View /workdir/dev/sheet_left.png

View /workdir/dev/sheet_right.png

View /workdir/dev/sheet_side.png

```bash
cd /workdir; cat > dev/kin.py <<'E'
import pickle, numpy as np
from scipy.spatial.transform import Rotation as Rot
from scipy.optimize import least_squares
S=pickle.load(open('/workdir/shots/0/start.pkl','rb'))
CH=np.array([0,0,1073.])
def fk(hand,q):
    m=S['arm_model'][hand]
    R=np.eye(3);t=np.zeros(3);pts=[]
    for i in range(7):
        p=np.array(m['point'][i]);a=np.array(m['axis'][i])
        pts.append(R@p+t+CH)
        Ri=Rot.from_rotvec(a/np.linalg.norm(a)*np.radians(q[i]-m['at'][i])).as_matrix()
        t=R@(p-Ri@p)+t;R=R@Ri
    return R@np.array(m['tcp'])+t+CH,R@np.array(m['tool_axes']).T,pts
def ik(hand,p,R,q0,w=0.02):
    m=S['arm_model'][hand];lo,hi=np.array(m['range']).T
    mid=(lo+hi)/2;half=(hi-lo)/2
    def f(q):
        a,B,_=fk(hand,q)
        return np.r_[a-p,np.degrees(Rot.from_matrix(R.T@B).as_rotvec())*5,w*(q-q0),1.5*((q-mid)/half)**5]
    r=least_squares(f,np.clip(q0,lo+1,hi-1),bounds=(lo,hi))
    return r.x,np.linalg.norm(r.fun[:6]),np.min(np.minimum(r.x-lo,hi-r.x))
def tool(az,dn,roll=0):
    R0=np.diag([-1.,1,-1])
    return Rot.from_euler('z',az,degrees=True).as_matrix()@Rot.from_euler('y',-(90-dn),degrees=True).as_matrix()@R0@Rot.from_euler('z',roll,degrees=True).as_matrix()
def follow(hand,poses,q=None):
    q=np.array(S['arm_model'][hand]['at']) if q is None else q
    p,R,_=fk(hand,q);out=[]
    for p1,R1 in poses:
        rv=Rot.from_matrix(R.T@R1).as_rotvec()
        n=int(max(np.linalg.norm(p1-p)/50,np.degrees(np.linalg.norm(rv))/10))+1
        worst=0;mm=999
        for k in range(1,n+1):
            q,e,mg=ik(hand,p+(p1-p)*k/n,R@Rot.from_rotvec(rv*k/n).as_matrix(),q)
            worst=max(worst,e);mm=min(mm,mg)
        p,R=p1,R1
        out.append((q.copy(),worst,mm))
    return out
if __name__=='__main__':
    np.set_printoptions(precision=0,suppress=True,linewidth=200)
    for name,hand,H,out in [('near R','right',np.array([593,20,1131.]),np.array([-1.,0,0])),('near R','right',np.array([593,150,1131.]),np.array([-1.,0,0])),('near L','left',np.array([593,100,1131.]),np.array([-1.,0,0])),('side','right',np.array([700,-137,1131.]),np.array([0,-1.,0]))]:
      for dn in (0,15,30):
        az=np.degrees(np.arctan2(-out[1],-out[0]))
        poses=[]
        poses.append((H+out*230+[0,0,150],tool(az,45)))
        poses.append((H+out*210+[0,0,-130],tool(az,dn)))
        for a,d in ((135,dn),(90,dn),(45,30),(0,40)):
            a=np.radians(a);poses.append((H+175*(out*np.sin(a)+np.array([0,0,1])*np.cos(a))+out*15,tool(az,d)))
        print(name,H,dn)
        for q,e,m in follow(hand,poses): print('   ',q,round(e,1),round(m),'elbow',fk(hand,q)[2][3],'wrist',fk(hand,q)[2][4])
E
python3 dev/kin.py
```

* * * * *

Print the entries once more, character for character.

View /workdir/dev/sheet_left.png

View /workdir/dev/sheet_right.png

View /workdir/dev/sheet_side.png

```bash
cd /workdir; cat > dev/kin.py <<'E'
import pickle, numpy as np
from scipy.spatial.transform import Rotation as Rot
from scipy.optimize import least_squares
S=pickle.load(open('/workdir/shots/0/start.pkl','rb'))
CH=np.array([0,0,1073.])
def fk(hand,q):
    m=S['arm_model'][hand]
    R=np.eye(3);t=np.zeros(3);pts=[]
    for i in range(7):
        p=np.array(m['point'][i]);a=np.array(m['axis'][i])
        pts.append(R@p+t+CH)
        Ri=Rot.from_rotvec(a/np.linalg.norm(a)*np.radians(q[i]-m['at'][i])).as_matrix()
        t=R@(p-Ri@p)+t;R=R@Ri
    return R@np.array(m['tcp'])+t+CH,R@np.array(m['tool_axes']).T,pts
def ik(hand,p,R,q0,w=0.02):
    m=S['arm_model'][hand];lo,hi=np.array(m['range']).T
    mid=(lo+hi)/2;half=(hi-lo)/2
    def f(q):
        a,B,_=fk(hand,q)
        return np.r_[a-p,np.degrees(Rot.from_matrix(R.T@B).as_rotvec())*5,w*(q-q0),1.5*((q-mid)/half)**5]
    r=least_squares(f,np.clip(q0,lo+1,hi-1),bounds=(lo,hi))
    return r.x,np.linalg.norm(r.fun[:6]),np.min(np.minimum(r.x-lo,hi-r.x))
def tool(az,dn,roll=0):
    R0=np.diag([-1.,1,-1])
    return Rot.from_euler('z',az,degrees=True).as_matrix()@Rot.from_euler('y',-(90-dn),degrees=True).as_matrix()@R0@Rot.from_euler('z',roll,degrees=True).as_matrix()
def follow(hand,poses,q=None):
    q=np.array(S['arm_model'][hand]['at']) if q is None else q
    p,R,_=fk(hand,q);out=[]
    for p1,R1 in poses:
        rv=Rot.from_matrix(R.T@R1).as_rotvec()
        n=int(max(np.linalg.norm(p1-p)/50,np.degrees(np.linalg.norm(rv))/10))+1
        worst=0;mm=999
        for k in range(1,n+1):
            q,e,mg=ik(hand,p+(p1-p)*k/n,R@Rot.from_rotvec(rv*k/n).as_matrix(),q)
            worst=max(worst,e);mm=min(mm,mg)
        p,R=p1,R1
        out.append((q.copy(),worst,mm))
    return out
if __name__=='__main__':
    np.set_printoptions(precision=0,suppress=True,linewidth=200)
    for name,hand,H,out in [('near R','right',np.array([593,20,1131.]),np.array([-1.,0,0])),('near R','right',np.array([593,150,1131.]),np.array([-1.,0,0])),('near L','left',np.array([593,100,1131.]),np.array([-1.,0,0])),('side','right',np.array([700,-137,1131.]),np.array([0,-1.,0]))]:
      for dn in (0,15,30):
        az=np.degrees(np.arctan2(-out[1],-out[0]))
        poses=[]
        poses.append((H+out*230+[0,0,150],tool(az,45)))
        poses.append((H+out*210+[0,0,-130],tool(az,dn)))
        for a,d in ((135,dn),(90,dn),(45,30),(0,40)):
            a=np.radians(a);poses.append((H+175*(out*np.sin(a)+np.array([0,0,1])*np.cos(a))+out*15,tool(az,d)))
        print(name,H,dn)
        for q,e,m in follow(hand,poses): print('   ',q,round(e,1),round(m),'elbow',fk(hand,q)[2][3],'wrist',fk(hand,q)[2][4])
E
python3 dev/kin.py
```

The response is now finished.